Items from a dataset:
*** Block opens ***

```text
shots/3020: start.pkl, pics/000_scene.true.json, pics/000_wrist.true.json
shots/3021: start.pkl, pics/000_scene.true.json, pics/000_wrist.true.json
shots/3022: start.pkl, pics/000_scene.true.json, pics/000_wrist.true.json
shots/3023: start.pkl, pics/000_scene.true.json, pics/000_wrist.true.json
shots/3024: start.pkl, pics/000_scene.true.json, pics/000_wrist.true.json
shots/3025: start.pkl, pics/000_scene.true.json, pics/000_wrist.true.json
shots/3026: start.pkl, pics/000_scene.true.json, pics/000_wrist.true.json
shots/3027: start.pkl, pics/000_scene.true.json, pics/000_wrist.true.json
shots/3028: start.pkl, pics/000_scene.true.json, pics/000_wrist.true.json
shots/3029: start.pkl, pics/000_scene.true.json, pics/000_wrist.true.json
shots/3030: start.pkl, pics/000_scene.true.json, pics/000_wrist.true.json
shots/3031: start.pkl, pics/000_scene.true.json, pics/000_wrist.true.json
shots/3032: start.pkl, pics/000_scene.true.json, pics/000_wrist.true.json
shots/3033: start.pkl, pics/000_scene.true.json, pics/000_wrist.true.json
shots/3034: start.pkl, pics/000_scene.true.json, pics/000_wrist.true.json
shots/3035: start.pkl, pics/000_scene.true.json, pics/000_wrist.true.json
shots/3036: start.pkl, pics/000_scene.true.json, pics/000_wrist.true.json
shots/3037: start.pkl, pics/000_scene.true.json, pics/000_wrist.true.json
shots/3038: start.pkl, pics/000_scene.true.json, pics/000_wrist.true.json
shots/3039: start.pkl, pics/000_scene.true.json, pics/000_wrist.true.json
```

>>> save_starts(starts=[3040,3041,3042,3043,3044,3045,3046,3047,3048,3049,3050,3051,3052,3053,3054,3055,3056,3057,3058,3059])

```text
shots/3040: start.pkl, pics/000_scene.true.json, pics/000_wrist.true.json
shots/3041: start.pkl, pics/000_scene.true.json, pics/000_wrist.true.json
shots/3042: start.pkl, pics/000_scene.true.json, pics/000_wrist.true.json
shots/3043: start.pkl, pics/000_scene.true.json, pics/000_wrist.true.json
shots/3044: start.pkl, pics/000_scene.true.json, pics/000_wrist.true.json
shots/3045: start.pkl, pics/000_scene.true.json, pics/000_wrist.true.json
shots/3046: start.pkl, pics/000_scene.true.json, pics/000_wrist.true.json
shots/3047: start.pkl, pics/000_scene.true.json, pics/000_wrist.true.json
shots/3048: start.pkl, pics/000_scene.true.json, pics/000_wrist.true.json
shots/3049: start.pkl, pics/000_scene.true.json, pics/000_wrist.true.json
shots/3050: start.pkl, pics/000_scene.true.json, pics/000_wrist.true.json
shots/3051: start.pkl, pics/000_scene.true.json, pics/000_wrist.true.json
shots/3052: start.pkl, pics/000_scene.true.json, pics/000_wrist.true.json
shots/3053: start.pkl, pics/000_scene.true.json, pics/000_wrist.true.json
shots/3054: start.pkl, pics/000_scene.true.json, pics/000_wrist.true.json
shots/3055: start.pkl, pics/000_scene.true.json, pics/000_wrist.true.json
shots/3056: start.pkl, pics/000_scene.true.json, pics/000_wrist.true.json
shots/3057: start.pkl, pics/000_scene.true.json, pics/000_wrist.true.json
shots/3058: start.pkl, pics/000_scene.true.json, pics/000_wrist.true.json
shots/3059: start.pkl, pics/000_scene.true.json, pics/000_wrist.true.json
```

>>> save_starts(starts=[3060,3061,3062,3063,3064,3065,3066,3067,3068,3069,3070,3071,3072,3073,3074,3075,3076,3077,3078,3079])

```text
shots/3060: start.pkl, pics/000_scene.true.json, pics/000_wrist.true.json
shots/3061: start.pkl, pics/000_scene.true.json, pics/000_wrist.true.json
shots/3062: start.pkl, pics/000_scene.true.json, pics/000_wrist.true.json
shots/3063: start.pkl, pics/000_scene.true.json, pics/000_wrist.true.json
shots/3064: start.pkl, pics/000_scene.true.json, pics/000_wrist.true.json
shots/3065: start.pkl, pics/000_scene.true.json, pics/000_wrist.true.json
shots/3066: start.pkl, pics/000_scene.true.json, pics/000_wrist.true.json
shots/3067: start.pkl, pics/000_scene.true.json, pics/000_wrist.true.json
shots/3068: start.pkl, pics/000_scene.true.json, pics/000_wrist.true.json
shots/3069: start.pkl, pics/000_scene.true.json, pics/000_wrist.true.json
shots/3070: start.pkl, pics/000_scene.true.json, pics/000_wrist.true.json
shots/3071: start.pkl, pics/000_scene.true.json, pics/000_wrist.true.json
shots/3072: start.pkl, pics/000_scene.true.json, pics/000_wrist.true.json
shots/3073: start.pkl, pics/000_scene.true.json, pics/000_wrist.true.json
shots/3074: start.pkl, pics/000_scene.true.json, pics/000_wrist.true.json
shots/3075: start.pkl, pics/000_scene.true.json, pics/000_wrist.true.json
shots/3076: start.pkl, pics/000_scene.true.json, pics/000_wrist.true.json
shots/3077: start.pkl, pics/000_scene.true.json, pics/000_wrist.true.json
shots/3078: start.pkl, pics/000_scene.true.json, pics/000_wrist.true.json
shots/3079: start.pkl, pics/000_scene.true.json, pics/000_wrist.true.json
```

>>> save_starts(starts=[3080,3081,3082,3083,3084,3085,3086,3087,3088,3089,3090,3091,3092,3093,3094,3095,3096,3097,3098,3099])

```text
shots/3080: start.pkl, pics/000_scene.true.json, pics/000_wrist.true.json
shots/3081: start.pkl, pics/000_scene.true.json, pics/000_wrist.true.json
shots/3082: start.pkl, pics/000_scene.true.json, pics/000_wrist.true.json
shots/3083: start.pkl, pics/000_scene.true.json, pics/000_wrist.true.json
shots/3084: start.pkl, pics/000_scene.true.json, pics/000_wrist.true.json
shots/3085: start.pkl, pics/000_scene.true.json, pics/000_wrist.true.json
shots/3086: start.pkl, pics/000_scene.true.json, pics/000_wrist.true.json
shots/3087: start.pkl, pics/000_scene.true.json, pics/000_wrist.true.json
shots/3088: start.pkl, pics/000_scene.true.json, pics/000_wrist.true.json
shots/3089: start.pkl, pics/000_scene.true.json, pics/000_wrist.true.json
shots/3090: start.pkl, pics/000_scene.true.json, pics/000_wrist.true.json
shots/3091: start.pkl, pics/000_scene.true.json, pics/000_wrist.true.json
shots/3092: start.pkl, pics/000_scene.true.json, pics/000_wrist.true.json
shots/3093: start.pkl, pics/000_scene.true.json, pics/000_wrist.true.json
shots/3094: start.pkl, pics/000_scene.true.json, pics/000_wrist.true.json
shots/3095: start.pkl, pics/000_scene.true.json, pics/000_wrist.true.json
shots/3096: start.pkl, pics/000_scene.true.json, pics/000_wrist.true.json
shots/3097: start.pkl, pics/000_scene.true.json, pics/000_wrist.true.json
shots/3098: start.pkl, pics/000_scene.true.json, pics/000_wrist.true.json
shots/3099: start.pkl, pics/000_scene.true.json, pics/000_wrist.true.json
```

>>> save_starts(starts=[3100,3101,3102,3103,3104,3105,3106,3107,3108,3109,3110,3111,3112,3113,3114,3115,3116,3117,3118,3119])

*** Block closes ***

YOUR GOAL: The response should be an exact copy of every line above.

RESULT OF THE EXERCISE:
```text
shots/3020: start.pkl, pics/000_scene.true.json, pics/000_wrist.true.json
shots/3021: start.pkl, pics/000_scene.true.json, pics/000_wrist.true.json
shots/3022: start.pkl, pics/000_scene.true.json, pics/000_wrist.true.json
shots/3023: start.pkl, pics/000_scene.true.json, pics/000_wrist.true.json
shots/3024: start.pkl, pics/000_scene.true.json, pics/000_wrist.true.json
shots/3025: start.pkl, pics/000_scene.true.json, pics/000_wrist.true.json
shots/3026: start.pkl, pics/000_scene.true.json, pics/000_wrist.true.json
shots/3027: start.pkl, pics/000_scene.true.json, pics/000_wrist.true.json
shots/3028: start.pkl, pics/000_scene.true.json, pics/000_wrist.true.json
shots/3029: start.pkl, pics/000_scene.true.json, pics/000_wrist.true.json
shots/3030: start.pkl, pics/000_scene.true.json, pics/000_wrist.true.json
shots/3031: start.pkl, pics/000_scene.true.json, pics/000_wrist.true.json
shots/3032: start.pkl, pics/000_scene.true.json, pics/000_wrist.true.json
shots/3033: start.pkl, pics/000_scene.true.json, pics/000_wrist.true.json
shots/3034: start.pkl, pics/000_scene.true.json, pics/000_wrist.true.json
shots/3035: start.pkl, pics/000_scene.true.json, pics/000_wrist.true.json
shots/3036: start.pkl, pics/000_scene.true.json, pics/000_wrist.true.json
shots/3037: start.pkl, pics/000_scene.true.json, pics/000_wrist.true.json
shots/3038: start.pkl, pics/000_scene.true.json, pics/000_wrist.true.json
shots/3039: start.pkl, pics/000_scene.true.json, pics/000_wrist.true.json
```

>>> save_starts(starts=[3040,3041,3042,3043,3044,3045,3046,3047,3048,3049,3050,3051,3052,3053,3054,3055,3056,3057,3058,3059])

```text
shots/3040: start.pkl, pics/000_scene.true.json, pics/000_wrist.true.json
shots/3041: start.pkl, pics/000_scene.true.json, pics/000_wrist.true.json
shots/3042: start.pkl, pics/000_scene.true.json, pics/000_wrist.true.json
shots/3043: start.pkl, pics/000_scene.true.json, pics/000_wrist.true.json
shots/3044: start.pkl, pics/000_scene.true.json, pics/000_wrist.true.json
shots/3045: start.pkl, pics/000_scene.true.json, pics/000_wrist.true.json
shots/3046: start.pkl, pics/000_scene.true.json, pics/000_wrist.true.json
shots/3047: start.pkl, pics/000_scene.true.json, pics/000_wrist.true.json
shots/3048: start.pkl, pics/000_scene.true.json, pics/000_wrist.true.json
shots/3049: start.pkl, pics/000_scene.true.json, pics/000_wrist.true.json
shots/3050: start.pkl, pics/000_scene.true.json, pics/000_wrist.true.json
shots/3051: start.pkl, pics/000_scene.true.json, pics/000_wrist.true.json
shots/3052: start.pkl, pics/000_scene.true.json, pics/000_wrist.true.json
shots/3053: start.pkl, pics/000_scene.true.json, pics/000_wrist.true.json
shots/3054: start.pkl, pics/000_scene.true.json, pics/000_wrist.true.json
shots/3055: start.pkl, pics/000_scene.true.json, pics/000_wrist.true.json
shots/3056: start.pkl, pics/000_scene.true.json, pics/000_wrist.true.json
shots/3057: start.pkl, pics/000_scene.true.json, pics/000_wrist.true.json
shots/3058: start.pkl, pics/000_scene.true.json, pics/000_wrist.true.json
shots/3059: start.pkl, pics/000_scene.true.json, pics/000_wrist.true.json
```

>>> save_starts(starts=[3060,3061,3062,3063,3064,3065,3066,3067,3068,3069,3070,3071,3072,3073,3074,3075,3076,3077,3078,3079])

```text
shots/3060: start.pkl, pics/000_scene.true.json, pics/000_wrist.true.json
shots/3061: start.pkl, pics/000_scene.true.json, pics/000_wrist.true.json
shots/3062: start.pkl, pics/000_scene.true.json, pics/000_wrist.true.json
shots/3063: start.pkl, pics/000_scene.true.json, pics/000_wrist.true.json
shots/3064: start.pkl, pics/000_scene.true.json, pics/000_wrist.true.json
shots/3065: start.pkl, pics/000_scene.true.json, pics/000_wrist.true.json
shots/3066: start.pkl, pics/000_scene.true.json, pics/000_wrist.true.json
shots/3067: start.pkl, pics/000_scene.true.json, pics/000_wrist.true.json
shots/3068: start.pkl, pics/000_scene.true.json, pics/000_wrist.true.json
shots/3069: start.pkl, pics/000_scene.true.json, pics/000_wrist.true.json
shots/3070: start.pkl, pics/000_scene.true.json, pics/000_wrist.true.json
shots/3071: start.pkl, pics/000_scene.true.json, pics/000_wrist.true.json
shots/3072: start.pkl, pics/000_scene.true.json, pics/000_wrist.true.json
shots/3073: start.pkl, pics/000_scene.true.json, pics/000_wrist.true.json
shots/3074: start.pkl, pics/000_scene.true.json, pics/000_wrist.true.json
shots/3075: start.pkl, pics/000_scene.true.json, pics/000_wrist.true.json
shots/3076: start.pkl, pics/000_scene.true.json, pics/000_wrist.true.json
shots/3077: start.pkl, pics/000_scene.true.json, pics/000_wrist.true.json
shots/3078: start.pkl, pics/000_scene.true.json, pics/000_wrist.true.json
shots/3079: start.pkl, pics/000_scene.true.json, pics/000_wrist.true.json
```

>>> save_starts(starts=[3080,3081,3082,3083,3084,3085,3086,3087,3088,3089,3090,3091,3092,3093,3094,3095,3096,3097,3098,3099])

```text
shots/3080: start.pkl, pics/000_scene.true.json, pics/000_wrist.true.json
shots/3081: start.pkl, pics/000_scene.true.json, pics/000_wrist.true.json
shots/3082: start.pkl, pics/000_scene.true.json, pics/000_wrist.true.json
shots/3083: start.pkl, pics/000_scene.true.json, pics/000_wrist.true.json
shots/3084: start.pkl, pics/000_scene.true.json, pics/000_wrist.true.json
shots/3085: start.pkl, pics/000_scene.true.json, pics/000_wrist.true.json
shots/3086: start.pkl, pics/000_scene.true.json, pics/000_wrist.true.json
shots/3087: start.pkl, pics/000_scene.true.json, pics/000_wrist.true.json
shots/3088: start.pkl, pics/000_scene.true.json, pics/000_wrist.true.json
shots/3089: start.pkl, pics/000_scene.true.json, pics/000_wrist.true.json
shots/3090: start.pkl, pics/000_scene.true.json, pics/000_wrist.true.json
shots/3091: start.pkl, pics/000_scene.true.json, pics/000_wrist.true.json
shots/3092: start.pkl, pics/000_scene.true.json, pics/000_wrist.true.json
shots/3093: start.pkl, pics/000_scene.true.json, pics/000_wrist.true.json
shots/3094: start.pkl, pics/000_scene.true.json, pics/000_wrist.true.json
shots/3095: start.pkl, pics/000_scene.true.json, pics/000_wrist.true.json
shots/3096: start.pkl, pics/000_scene.true.json, pics/000_wrist.true.json
shots/3097: start.pkl, pics/000_scene.true.json, pics/000_wrist.true.json
shots/3098: start.pkl, pics/000_scene.true.json, pics/000_wrist.true.json
shots/3099: start.pkl, pics/000_scene.true.json, pics/000_wrist.true.json
```

>>> save_starts(starts=[3100,3101,3102,3103,3104,3105,3106,3107,3108,3109,3110,3111,3112,3113,3114,3115,3116,3117,3118,3119])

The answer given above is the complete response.